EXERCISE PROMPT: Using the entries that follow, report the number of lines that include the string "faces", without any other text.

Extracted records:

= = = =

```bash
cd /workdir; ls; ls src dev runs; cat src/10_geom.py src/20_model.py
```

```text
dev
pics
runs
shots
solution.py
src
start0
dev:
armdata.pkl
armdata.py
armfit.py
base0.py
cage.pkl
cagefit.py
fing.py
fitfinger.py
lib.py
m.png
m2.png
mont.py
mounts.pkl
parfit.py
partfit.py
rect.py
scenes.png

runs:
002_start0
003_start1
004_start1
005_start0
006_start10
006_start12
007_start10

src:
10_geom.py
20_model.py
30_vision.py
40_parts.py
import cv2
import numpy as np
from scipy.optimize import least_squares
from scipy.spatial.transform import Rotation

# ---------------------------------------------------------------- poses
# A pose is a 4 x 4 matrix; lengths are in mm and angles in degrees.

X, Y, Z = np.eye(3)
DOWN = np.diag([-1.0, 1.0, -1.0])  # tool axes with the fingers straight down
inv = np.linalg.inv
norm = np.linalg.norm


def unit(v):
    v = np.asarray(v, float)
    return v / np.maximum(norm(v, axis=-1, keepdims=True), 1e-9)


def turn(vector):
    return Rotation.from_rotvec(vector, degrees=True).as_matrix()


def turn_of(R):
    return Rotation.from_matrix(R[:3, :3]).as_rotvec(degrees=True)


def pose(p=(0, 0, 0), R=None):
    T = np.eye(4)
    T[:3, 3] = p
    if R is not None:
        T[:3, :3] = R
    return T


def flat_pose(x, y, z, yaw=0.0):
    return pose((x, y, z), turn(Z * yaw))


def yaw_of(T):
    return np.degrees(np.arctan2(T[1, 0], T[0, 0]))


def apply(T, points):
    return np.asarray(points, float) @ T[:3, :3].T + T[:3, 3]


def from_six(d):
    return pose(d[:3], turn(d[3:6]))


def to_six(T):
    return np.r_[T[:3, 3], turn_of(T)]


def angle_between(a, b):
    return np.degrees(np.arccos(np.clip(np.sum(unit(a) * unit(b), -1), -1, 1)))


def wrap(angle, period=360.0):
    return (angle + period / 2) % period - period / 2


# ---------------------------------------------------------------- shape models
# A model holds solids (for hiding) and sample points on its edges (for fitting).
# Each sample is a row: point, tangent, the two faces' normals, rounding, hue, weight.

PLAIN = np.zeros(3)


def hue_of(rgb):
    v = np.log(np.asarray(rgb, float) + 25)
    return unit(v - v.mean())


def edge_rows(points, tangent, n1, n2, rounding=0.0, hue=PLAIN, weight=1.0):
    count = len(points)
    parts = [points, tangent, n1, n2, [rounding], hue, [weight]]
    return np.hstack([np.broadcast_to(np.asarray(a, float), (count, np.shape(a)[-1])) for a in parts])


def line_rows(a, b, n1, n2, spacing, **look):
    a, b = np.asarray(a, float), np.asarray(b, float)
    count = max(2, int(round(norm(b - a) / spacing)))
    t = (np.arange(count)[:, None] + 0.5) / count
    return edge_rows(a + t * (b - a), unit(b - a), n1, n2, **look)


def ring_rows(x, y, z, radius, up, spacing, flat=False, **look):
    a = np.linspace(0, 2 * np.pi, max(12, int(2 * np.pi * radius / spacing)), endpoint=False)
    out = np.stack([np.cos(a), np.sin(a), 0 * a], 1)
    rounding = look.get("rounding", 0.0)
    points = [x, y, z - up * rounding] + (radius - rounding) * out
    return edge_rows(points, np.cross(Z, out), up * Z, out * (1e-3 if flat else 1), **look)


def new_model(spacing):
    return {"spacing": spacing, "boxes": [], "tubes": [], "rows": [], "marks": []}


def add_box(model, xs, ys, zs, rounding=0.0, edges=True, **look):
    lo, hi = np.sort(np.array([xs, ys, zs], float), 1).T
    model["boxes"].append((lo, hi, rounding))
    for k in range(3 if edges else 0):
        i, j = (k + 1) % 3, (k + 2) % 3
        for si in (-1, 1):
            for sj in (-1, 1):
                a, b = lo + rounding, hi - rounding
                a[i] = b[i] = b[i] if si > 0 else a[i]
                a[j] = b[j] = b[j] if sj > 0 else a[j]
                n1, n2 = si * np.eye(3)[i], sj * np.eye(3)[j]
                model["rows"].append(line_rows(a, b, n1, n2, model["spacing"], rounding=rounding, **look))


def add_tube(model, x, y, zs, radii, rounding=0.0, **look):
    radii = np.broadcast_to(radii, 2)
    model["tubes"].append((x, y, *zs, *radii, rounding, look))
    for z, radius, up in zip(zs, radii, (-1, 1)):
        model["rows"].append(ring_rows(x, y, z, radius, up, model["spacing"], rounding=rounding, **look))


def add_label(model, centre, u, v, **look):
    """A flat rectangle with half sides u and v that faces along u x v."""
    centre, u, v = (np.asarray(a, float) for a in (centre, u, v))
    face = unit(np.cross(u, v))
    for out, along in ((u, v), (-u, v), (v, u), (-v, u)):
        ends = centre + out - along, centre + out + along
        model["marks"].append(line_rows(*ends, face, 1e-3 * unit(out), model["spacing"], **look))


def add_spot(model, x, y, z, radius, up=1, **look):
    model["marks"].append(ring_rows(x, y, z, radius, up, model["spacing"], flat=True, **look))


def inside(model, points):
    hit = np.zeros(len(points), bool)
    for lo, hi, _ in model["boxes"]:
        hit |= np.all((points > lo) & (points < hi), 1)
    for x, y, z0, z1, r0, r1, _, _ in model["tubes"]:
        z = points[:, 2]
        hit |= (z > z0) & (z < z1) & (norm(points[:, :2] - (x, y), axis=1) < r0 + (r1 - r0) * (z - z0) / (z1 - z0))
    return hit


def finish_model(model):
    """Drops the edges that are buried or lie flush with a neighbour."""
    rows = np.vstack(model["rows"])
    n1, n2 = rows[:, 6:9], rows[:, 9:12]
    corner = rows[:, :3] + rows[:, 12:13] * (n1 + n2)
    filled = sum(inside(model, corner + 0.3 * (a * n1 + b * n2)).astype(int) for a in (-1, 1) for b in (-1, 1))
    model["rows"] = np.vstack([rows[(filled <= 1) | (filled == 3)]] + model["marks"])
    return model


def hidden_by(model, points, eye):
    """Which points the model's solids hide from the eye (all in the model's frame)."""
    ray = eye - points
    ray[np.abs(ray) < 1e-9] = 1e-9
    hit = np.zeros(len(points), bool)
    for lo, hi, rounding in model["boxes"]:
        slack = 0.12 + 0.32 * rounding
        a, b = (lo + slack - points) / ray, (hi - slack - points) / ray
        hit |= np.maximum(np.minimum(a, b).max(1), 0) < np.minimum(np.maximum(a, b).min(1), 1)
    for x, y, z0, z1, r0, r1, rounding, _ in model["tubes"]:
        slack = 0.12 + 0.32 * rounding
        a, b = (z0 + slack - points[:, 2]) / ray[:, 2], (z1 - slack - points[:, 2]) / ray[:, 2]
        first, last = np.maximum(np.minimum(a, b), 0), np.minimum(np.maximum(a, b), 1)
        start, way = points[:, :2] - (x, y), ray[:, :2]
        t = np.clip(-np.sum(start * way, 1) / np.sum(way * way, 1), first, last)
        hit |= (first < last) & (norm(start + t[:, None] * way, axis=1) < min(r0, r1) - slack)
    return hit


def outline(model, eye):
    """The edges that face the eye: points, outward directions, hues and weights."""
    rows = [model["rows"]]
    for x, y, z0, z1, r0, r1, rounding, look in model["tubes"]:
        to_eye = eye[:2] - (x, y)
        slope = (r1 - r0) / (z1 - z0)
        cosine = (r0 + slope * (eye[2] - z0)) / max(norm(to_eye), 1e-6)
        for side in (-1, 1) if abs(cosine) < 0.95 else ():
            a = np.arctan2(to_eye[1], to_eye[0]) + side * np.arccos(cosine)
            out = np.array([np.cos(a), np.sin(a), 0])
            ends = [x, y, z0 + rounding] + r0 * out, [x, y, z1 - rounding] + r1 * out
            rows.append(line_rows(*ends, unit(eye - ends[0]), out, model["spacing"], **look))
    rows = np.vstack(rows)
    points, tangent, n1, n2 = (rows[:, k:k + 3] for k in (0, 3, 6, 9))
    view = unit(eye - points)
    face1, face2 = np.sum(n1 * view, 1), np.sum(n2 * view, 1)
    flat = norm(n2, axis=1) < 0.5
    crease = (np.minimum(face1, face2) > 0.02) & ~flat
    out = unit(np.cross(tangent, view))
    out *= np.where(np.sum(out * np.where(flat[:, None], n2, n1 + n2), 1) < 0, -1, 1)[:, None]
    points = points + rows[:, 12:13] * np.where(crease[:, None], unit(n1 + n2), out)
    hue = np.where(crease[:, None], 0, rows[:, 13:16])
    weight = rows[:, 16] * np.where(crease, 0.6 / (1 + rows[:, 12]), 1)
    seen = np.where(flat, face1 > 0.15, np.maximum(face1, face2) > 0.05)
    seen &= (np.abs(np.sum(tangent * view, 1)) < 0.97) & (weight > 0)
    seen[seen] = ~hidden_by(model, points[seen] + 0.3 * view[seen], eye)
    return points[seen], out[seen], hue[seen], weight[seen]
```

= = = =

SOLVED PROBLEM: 2